A Paraíba conquistou a liderança do Nordeste e a segunda posição nacional no número de estudantes matriculados em cursos presenciais no Ensino Superior em relação à população. Com um índice de 2.999,1 matrículas presenciais por 100 mil habitantes, o estado ficou à frente do Piauí (2.610,7) e do Rio Grande do Norte (2.490,1), e, no cenário nacional, atrás apenas do Distrito Federal, conforme dados divulgados pelo Instituto Nacional de Estudos e Pesquisas Educacionais Anísio Teixeira (Inep), referentes ao Censo da Educação Superior 2024.
Quando se considera o universo completo de matrículas, somando presencial e Educação a Distância (EaD), a Paraíba aparece na 13a posição nacional, com 4.581 matrículas por 100 mil habitantes. O Distrito Federal lidera esse ranking geral com 7.750,5; seguido por Santa Catarina (6.059) e Paraná (6.017,3). Na modalidade EaD, o estado ocupa a 24ª posição nacional, sendo o Piauí o líder nordestino na categoria.
O desempenho paraibano sobressai-se especialmente no ensino presencial, o qual o estado lidera o Nordeste em todas as categorias proporcionais. Para o secretário de Ciência, Tecnologia, Inovação e Ensino Superior da Paraíba (Secties), Cláudio Furtado, o resultado reflete os investimentos acumulados ao longo dos últimos anos.
“Essa liderança da Paraíba no Ensino Superior público é muito dos investimentos feitos pelo Governo do Estado nas universidades públicas, financiando pesquisa, financiando permanência e também com todo o trabalho que vem sendo feito já desde o ensino médio. Isso é uma marca de um trabalho que vem sendo realizado há vários anos pelo Governo do Estado e tem sido reafirmado pelo nosso governador Lucas Ribeiro, da importância do Ensino Superior como um motor de desenvolvimento da Paraíba”, afirmou.
Entre as iniciativas da Secties e Fundação de Apoio à Pesquisa do Estado da Paraíba (Fapesq) que contribuem para esse cenário, destacam- -se o projeto Limite do Visível, que oferece a jovens de escolas públicas a oportunidade de conquistar um diploma de nível superior em cursos de Tecnologia da Informação; Programa Paraíba sem Fronteiras, como mobilidade internacional para estudantes de graduação e pós-graduação; o Programa Celso Furtado, que conecta a graduação à Educação Básica, promovendo a iniciação científica e o protagonismo juvenil. Além de bolsas de iniciação científica para alunos egressos da rede pública.
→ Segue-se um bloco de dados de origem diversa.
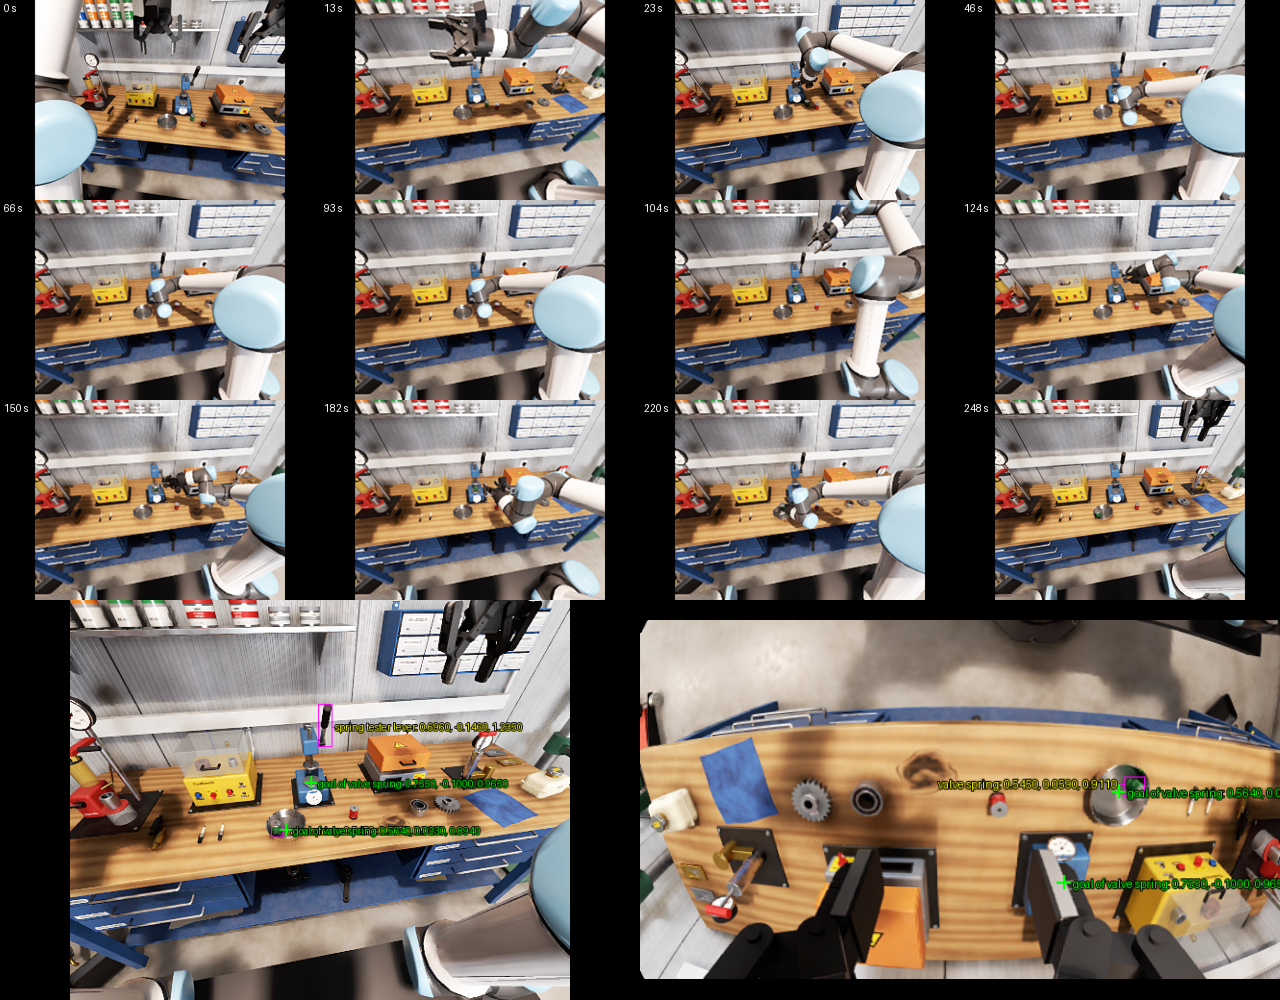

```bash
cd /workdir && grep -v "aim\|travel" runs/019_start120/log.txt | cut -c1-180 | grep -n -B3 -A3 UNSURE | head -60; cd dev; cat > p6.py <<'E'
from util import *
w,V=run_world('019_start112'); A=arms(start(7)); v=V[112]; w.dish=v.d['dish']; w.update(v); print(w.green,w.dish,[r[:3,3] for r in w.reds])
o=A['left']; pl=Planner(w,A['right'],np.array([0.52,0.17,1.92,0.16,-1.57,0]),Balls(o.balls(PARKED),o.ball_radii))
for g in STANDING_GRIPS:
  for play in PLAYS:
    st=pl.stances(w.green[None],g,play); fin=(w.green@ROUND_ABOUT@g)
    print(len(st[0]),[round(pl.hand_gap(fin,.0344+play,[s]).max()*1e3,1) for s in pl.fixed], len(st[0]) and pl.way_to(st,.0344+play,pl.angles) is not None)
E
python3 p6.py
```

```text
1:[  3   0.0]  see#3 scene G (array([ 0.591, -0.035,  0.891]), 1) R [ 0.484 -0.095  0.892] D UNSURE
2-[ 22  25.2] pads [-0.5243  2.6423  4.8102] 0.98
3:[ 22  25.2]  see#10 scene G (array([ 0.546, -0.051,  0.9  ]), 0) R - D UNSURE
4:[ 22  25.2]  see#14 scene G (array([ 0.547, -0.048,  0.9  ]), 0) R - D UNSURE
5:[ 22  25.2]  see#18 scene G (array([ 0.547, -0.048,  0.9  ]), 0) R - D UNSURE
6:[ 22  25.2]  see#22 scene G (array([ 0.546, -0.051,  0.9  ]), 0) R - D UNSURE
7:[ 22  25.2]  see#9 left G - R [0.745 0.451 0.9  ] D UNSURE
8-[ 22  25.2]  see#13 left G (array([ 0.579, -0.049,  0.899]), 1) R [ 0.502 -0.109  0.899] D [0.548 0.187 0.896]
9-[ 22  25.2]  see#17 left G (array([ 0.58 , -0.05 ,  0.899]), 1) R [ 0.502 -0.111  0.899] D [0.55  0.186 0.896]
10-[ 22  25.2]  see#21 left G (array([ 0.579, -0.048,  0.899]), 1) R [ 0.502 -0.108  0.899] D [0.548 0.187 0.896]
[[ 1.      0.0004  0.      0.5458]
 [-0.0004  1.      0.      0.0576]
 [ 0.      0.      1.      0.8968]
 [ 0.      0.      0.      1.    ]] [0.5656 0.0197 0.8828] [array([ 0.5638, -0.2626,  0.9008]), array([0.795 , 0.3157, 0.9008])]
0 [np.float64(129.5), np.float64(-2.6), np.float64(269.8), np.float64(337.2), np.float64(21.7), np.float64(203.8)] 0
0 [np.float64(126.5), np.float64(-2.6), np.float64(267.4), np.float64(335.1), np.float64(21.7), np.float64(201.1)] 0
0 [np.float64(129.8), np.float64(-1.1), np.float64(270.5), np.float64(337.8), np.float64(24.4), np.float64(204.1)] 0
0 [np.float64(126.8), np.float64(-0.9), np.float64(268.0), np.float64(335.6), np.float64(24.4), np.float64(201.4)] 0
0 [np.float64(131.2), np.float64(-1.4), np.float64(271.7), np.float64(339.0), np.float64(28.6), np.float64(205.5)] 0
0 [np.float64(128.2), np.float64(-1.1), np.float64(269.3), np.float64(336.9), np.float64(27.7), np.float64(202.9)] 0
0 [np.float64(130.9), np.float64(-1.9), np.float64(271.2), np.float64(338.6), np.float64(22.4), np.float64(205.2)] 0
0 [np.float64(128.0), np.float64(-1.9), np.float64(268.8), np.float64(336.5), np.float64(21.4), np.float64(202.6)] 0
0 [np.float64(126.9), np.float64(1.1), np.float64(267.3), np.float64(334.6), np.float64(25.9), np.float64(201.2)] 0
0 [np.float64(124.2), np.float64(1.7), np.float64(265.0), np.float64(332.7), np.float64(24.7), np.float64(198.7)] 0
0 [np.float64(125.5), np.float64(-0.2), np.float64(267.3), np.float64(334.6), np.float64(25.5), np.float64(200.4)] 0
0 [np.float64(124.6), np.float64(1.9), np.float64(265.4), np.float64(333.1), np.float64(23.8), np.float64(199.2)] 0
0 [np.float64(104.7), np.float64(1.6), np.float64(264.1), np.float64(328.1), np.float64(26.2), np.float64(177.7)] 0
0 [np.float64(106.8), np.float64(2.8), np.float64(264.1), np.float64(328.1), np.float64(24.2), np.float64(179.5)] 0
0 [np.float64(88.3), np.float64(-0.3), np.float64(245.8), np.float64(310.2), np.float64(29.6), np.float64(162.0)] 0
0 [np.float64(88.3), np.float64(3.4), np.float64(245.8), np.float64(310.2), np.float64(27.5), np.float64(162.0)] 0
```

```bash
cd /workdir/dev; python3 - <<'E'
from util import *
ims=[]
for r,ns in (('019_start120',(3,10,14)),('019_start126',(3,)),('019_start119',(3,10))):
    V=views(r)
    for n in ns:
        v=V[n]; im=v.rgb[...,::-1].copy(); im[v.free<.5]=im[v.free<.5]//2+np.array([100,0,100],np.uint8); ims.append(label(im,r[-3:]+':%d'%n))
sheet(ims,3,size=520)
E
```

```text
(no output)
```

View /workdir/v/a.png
Os resultados alcançados pela Paraíba no Ensino Superior também refletem uma política contínua de incentivo à formação acadêmica e permanência universitária. Além de programas já consolidados, o Governo do Estado vem ampliando iniciativas voltadas ao acesso e permanência na graduação, a exemplo do Programa Casa do Estudante — Bolsa Permanência, voltado ao apoio financeiro de universitários; o Ciclo Caminhos da Permanência, focado na assistência estudantil; e as Ações Afirmativas, que incentivam o acesso e a permanência de estudantes negros, indígenas, quilombolas, pessoas com deficiência e outros públicos no Ensino Superior.
A expectativa é que as ações fortaleçam ainda mais os indicadores de matrículas presenciais e conclusão de cursos superiores no estado.
Os dados do Censo da Educação Superior 2024, divulgados pelo Inep, abrangem todas as instituições de Ensino Superior cadastradas no país, públicas e privadas, e são considerados a principal referência para a formulação de políticas educacionais no Brasil.
*Matéria publicada originalmente na edição impressa do dia 26 de maio de 2026.